2012 - present
Tatyanna Zazalak loves horses and Disney movies. The nine-year-old even has a Welsh pony of her own named Zan. She's listens to Coeur de Pirate and enjoys Dora the Explorer. She smiles when her younger sister Lexi plays with her. She has been to China three times. She used to climb everything and loved getting into trouble.
She also has Late Infantile Batten Disease, but that isn't the first thing she'd probably want you to know about her.
Tatyanna is four-years into her battle with the disease. a rare, fatal autosomal recessive neurodegenerative disorder - one of four forms of the disease - which refers to the build-up of substances called lipofuscins in the body's tissues because the body is not properly clearing them out of the cells. Tatyanna's mother Janelle likes to describe it in simpler terms. "Essentially with Batten's it's like the garbage collectors in her (Tatyanna's) brain have gone on strike... Eventually the garbage increases to the point where the brain can no longer function."
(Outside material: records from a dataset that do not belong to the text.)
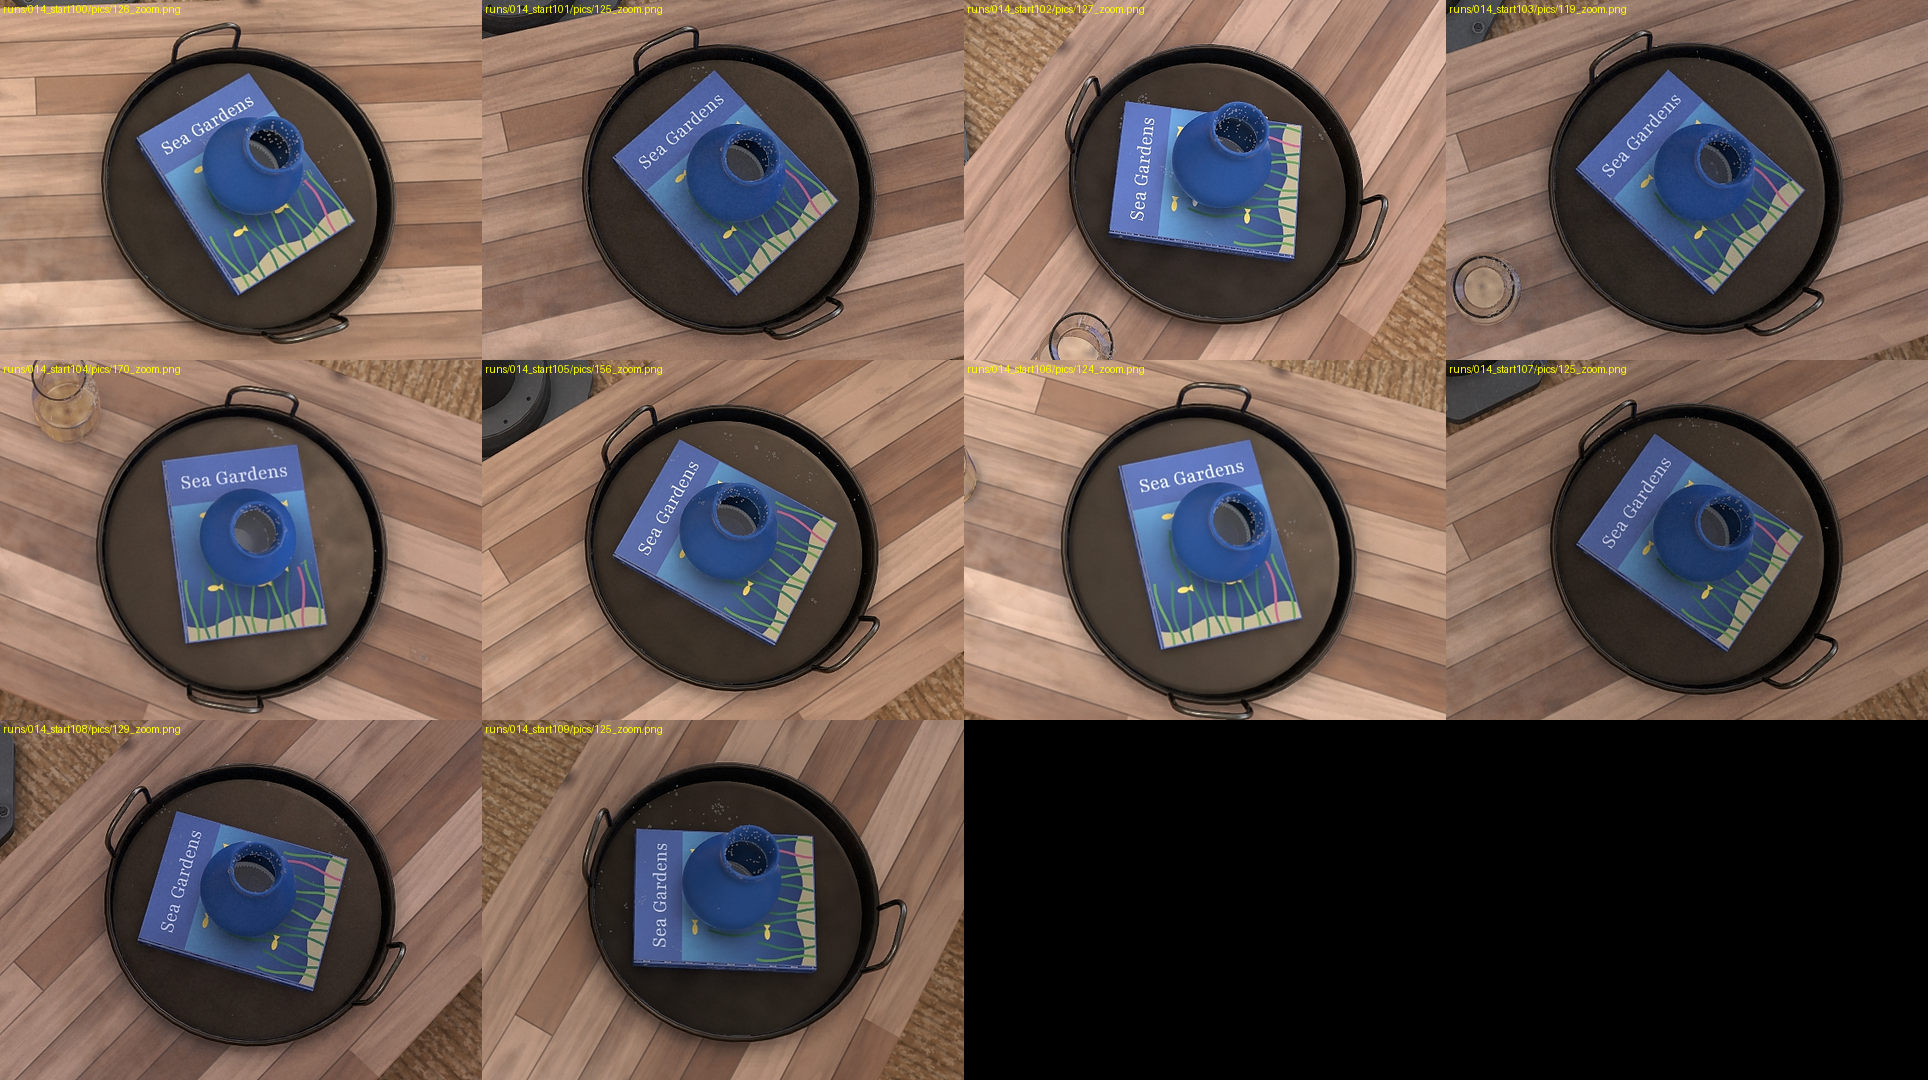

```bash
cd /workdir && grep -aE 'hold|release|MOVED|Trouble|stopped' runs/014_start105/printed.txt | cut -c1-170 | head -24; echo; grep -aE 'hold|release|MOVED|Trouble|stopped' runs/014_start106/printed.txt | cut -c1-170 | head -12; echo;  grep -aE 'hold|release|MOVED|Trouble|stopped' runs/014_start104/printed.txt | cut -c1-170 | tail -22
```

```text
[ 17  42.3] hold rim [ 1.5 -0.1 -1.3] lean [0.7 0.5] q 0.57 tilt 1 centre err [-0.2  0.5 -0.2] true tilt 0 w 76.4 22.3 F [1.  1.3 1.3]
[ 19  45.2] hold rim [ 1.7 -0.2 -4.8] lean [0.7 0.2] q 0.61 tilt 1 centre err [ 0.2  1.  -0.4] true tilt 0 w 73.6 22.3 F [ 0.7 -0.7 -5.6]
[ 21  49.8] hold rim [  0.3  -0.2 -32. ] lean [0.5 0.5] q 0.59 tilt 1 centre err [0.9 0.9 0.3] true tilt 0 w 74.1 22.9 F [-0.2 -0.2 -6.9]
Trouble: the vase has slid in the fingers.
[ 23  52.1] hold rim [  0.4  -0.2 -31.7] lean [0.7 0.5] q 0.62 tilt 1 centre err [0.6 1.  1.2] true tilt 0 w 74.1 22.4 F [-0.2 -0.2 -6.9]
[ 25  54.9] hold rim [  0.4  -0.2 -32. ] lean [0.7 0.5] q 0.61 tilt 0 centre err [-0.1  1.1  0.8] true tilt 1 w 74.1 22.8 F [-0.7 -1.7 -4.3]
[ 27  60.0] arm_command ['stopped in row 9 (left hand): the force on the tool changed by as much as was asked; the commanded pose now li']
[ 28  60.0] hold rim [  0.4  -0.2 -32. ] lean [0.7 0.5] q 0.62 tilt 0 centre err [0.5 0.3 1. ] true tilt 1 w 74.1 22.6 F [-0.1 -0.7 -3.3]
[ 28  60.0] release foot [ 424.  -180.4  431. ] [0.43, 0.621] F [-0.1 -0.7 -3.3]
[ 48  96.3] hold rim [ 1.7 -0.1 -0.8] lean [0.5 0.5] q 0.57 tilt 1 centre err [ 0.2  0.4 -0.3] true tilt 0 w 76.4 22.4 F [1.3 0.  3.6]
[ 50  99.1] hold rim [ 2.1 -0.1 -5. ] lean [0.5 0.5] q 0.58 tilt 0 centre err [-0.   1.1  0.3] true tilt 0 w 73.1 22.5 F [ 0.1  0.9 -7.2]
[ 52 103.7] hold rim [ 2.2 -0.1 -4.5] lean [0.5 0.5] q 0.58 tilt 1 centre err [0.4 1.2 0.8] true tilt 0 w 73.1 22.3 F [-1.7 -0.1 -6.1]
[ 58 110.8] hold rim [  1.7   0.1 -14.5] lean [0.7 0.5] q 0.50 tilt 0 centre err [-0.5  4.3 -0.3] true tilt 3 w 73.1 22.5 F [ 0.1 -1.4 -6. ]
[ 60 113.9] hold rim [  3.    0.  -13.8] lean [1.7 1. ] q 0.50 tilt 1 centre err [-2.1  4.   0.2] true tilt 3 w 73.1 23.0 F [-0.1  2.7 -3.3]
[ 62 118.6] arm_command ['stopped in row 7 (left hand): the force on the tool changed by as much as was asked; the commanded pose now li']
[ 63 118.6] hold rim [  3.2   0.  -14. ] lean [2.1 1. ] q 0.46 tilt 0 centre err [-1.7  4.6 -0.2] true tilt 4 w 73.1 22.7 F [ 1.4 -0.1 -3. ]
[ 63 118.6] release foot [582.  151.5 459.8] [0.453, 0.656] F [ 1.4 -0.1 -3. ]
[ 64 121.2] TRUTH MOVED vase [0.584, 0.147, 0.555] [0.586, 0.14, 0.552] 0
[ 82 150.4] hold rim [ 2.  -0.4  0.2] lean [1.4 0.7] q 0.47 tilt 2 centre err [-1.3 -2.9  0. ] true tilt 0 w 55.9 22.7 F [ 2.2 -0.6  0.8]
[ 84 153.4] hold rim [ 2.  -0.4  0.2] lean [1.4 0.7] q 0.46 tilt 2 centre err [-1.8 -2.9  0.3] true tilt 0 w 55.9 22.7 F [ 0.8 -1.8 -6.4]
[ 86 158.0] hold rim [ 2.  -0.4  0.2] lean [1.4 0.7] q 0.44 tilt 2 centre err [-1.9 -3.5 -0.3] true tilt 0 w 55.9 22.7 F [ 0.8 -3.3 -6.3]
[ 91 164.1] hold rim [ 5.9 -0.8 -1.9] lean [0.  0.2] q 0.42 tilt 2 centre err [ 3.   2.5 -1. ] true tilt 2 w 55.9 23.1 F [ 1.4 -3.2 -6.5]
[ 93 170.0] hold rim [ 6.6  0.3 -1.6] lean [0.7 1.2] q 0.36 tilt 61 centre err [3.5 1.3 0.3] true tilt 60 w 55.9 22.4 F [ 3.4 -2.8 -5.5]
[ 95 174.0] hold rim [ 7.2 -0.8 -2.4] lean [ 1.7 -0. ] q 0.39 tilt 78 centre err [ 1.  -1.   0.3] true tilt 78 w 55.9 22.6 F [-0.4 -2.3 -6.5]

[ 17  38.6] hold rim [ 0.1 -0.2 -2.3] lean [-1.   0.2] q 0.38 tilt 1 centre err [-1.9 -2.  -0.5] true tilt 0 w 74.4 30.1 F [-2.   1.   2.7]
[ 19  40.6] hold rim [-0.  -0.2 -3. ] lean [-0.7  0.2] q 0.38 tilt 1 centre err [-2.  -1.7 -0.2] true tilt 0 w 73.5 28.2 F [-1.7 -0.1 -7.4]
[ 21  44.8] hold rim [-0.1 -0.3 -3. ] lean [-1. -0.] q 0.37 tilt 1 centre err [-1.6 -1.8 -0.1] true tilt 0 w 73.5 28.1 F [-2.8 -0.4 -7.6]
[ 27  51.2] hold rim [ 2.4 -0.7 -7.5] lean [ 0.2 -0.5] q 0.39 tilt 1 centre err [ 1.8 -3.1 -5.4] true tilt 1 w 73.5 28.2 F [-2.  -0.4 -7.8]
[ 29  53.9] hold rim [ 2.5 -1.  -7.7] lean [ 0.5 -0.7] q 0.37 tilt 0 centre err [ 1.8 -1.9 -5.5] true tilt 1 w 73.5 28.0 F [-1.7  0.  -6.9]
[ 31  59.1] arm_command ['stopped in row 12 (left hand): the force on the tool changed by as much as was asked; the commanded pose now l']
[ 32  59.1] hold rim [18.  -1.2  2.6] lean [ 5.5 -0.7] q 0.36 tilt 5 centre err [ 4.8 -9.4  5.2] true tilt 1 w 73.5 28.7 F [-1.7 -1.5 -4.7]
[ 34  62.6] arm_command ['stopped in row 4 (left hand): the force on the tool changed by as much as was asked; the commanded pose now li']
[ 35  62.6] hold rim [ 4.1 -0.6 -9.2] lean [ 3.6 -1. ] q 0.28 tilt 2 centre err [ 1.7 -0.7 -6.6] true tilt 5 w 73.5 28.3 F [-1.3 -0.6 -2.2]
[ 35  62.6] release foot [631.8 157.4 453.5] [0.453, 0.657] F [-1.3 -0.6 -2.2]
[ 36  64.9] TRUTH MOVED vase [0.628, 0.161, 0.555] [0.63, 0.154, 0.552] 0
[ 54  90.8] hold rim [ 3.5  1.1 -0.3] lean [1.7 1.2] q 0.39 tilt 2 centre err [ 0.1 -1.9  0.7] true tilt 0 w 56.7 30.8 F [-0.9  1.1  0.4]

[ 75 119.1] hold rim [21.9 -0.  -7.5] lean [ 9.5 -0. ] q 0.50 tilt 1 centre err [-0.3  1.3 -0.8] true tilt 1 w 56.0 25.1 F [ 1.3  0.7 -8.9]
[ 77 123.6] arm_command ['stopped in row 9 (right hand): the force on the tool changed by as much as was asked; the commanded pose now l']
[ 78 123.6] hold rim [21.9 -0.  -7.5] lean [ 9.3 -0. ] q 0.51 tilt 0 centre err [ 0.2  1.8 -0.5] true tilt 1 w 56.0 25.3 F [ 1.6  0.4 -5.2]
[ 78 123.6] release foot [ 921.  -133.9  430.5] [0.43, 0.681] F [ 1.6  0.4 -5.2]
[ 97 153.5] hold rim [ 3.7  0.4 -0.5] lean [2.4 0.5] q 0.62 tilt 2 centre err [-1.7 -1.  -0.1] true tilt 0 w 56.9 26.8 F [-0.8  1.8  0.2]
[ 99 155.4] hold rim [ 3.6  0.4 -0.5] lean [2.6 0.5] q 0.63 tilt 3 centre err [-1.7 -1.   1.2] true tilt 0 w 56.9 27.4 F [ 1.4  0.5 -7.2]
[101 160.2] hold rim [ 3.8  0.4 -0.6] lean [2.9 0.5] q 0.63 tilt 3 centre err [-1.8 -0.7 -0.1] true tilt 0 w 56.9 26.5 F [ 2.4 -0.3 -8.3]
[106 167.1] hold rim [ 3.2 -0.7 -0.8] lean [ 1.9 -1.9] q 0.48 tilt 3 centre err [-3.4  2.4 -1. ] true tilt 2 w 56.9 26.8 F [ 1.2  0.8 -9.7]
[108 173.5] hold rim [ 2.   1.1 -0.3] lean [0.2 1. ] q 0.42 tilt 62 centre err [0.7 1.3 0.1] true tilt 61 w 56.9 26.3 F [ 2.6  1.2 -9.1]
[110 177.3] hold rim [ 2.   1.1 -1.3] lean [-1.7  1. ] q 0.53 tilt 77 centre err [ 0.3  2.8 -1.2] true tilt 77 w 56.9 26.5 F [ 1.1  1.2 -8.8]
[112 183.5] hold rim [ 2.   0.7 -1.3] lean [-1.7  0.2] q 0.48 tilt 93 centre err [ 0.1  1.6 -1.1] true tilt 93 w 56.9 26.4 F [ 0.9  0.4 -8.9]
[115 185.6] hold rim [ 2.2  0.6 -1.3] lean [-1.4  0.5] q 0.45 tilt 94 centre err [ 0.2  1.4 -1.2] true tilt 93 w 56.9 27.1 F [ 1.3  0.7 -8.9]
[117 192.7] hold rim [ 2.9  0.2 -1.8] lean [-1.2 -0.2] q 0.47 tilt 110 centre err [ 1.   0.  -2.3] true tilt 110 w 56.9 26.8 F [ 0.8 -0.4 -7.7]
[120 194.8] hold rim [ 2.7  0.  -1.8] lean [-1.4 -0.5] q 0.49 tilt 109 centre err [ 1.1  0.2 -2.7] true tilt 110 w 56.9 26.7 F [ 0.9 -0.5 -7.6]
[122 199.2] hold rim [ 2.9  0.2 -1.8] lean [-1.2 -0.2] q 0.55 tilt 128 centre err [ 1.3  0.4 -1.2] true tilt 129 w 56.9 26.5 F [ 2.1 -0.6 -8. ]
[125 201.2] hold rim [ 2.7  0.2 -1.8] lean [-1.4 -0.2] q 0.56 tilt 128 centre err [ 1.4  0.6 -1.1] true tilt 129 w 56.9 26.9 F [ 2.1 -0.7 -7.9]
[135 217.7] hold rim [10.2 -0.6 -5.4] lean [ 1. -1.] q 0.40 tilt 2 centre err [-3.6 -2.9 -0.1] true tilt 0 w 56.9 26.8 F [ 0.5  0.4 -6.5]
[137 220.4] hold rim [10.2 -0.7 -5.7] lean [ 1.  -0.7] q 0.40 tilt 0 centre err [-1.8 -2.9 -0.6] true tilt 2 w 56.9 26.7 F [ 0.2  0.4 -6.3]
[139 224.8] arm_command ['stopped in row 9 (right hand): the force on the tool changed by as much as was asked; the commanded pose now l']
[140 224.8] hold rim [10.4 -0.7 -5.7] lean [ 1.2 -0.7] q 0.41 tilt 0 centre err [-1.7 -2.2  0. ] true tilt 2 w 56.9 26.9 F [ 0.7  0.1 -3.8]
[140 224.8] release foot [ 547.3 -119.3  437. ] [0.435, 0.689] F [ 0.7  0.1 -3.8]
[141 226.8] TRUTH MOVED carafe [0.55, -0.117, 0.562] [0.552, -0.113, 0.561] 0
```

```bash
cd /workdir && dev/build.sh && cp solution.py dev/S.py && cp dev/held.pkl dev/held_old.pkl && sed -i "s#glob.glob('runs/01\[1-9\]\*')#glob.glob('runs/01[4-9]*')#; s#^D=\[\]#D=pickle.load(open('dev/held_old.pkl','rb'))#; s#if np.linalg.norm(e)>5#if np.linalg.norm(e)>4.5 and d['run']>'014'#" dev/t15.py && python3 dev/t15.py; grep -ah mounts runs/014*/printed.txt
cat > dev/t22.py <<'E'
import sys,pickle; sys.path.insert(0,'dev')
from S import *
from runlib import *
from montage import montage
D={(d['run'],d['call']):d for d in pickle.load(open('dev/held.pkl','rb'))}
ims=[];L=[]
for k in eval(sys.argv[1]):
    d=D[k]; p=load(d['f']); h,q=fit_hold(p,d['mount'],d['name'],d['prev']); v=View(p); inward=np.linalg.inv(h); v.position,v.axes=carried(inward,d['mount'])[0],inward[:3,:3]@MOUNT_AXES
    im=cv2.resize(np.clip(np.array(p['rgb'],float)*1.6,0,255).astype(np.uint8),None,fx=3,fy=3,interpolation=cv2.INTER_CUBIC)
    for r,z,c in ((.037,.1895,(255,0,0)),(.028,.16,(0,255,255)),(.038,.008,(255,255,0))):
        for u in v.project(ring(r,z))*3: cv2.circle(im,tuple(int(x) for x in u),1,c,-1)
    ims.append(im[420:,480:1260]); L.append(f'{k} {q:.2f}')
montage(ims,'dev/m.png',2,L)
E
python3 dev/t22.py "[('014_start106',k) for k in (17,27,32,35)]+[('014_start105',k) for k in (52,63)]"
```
In the second half of Tatyanna's short life she has lost all the things she gained in her first half, including the ability to speak and communicate with the outside world, to walk, and to use her legs and arms. She has lost her sight to a degree. She can no longer swallow food and must be fed through a tube. But Tatyanna's family, her father Trent, mother Janelle, older brother Keirnan, older sister Skylar and younger sister Lexi have chosen from the beginning not to focus on what Tatyanna has lost. They have put their focus into giving Tatyanna as happy, normal and dignified a life as possible. And in the process Janelle and Trent have essentially become spokespeople for Batten's awareness, helped other families dealing with batten's disease, and fought every obstacle, whether medical or bureaucratic, that has stood in Tatyanna's way. As Janelle puts it, "not fighting was never an option."